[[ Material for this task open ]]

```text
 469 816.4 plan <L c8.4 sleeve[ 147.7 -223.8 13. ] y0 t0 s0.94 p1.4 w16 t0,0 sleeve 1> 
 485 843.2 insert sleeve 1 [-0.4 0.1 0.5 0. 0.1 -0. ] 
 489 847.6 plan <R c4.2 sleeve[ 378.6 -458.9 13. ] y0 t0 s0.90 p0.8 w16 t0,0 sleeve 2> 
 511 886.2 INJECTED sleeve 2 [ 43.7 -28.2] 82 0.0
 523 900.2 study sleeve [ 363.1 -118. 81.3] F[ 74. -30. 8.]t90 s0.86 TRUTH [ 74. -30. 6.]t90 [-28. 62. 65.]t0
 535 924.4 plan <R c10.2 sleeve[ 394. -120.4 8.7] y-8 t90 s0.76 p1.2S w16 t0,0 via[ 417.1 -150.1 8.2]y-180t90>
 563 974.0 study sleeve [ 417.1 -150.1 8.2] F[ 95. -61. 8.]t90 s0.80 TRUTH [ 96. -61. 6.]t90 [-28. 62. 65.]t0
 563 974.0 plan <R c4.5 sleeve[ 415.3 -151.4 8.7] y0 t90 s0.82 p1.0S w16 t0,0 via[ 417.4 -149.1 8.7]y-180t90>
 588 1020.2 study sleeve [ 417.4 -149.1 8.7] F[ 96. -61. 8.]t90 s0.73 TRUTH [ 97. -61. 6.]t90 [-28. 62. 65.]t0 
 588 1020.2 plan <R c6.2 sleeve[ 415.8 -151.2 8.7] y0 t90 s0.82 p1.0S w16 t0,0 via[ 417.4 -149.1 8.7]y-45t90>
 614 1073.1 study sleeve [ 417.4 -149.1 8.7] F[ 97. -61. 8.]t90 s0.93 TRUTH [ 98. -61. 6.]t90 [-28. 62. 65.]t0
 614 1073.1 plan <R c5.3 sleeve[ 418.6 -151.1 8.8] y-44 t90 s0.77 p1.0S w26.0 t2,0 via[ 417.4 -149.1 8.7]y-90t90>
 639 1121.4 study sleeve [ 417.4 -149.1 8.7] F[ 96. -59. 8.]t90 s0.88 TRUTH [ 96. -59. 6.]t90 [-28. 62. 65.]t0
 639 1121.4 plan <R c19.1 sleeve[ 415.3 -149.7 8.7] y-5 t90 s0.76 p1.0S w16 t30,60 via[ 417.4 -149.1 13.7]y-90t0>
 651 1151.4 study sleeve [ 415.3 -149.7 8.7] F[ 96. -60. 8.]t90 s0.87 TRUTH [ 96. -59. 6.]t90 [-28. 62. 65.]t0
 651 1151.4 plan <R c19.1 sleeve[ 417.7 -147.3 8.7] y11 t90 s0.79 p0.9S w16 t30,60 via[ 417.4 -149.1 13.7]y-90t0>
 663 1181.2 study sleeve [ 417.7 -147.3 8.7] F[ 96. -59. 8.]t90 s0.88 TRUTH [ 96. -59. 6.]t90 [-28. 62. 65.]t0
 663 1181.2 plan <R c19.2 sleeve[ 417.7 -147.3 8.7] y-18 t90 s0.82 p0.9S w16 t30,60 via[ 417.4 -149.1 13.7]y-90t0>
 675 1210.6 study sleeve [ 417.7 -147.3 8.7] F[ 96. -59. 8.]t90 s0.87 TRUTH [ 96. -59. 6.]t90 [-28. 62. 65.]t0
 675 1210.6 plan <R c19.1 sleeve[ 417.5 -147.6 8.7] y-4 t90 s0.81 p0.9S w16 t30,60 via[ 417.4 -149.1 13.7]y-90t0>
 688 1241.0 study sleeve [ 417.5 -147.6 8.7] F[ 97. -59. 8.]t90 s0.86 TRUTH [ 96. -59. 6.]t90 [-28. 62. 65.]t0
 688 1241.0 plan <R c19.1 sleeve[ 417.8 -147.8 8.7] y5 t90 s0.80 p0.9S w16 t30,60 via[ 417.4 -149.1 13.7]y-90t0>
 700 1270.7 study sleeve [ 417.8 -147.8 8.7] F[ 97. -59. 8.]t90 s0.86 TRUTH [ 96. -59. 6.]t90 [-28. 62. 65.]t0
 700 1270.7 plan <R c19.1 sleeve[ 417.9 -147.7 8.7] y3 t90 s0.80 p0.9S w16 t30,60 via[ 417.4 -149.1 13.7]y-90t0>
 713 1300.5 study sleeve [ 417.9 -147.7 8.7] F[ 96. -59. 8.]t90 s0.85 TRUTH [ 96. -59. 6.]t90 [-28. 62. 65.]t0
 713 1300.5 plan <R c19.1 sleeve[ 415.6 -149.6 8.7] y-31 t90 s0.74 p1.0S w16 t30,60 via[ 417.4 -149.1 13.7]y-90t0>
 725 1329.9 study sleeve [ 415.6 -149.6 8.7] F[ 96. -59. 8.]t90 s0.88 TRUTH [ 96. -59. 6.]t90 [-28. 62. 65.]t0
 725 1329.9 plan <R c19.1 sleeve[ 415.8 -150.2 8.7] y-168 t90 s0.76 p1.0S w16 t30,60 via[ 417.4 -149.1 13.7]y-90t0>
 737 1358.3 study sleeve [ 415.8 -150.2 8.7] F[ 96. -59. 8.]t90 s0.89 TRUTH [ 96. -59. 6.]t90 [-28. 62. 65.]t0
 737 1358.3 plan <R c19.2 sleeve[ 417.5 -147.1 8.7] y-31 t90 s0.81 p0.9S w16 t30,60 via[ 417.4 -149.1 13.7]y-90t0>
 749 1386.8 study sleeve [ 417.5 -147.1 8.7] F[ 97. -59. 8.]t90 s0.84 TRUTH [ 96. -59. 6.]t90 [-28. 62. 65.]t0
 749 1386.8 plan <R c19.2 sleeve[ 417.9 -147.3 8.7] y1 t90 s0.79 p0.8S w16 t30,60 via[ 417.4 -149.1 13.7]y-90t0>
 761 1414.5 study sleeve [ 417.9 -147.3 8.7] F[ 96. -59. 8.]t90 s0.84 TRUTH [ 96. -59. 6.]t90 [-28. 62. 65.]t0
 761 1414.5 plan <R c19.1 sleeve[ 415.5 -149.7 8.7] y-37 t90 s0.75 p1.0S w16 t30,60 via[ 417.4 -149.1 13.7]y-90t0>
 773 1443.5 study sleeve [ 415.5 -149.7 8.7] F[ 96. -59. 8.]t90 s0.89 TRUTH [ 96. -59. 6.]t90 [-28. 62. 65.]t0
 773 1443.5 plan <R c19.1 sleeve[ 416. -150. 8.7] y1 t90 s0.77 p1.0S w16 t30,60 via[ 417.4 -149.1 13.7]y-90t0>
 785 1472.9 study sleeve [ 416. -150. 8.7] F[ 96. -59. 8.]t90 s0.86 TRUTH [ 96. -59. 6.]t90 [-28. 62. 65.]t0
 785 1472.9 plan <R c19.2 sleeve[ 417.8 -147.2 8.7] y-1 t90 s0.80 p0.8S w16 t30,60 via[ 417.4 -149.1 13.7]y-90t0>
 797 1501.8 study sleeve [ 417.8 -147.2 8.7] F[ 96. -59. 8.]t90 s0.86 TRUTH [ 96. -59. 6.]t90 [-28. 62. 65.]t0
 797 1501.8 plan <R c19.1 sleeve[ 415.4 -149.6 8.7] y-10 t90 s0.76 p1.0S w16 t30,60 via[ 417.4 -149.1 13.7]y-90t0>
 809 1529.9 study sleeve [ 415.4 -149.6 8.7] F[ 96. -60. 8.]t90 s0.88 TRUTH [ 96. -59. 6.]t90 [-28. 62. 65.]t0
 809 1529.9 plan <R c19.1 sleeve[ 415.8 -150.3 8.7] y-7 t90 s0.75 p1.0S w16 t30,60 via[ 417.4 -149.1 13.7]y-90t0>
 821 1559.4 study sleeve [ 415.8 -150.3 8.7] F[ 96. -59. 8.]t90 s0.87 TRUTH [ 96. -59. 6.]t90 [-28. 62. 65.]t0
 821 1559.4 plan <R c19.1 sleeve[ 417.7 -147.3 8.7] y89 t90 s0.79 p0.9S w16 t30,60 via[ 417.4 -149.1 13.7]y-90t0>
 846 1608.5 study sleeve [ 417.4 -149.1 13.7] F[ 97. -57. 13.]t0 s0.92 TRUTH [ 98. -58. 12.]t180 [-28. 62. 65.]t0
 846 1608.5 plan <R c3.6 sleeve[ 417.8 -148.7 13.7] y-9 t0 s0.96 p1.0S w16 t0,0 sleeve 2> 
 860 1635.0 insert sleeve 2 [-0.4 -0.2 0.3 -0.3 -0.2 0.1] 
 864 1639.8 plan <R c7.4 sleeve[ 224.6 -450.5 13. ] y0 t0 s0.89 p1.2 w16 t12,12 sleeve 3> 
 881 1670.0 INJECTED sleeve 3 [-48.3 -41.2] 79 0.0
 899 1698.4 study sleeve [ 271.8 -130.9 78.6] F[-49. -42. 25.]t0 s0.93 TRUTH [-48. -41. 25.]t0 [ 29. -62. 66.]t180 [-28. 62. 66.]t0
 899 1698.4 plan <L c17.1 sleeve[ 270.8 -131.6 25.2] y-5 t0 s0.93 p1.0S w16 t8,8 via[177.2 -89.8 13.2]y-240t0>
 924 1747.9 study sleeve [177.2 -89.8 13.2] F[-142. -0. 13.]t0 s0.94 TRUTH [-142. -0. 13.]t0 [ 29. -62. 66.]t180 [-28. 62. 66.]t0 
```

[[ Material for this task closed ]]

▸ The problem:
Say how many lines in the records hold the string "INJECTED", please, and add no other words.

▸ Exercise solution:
2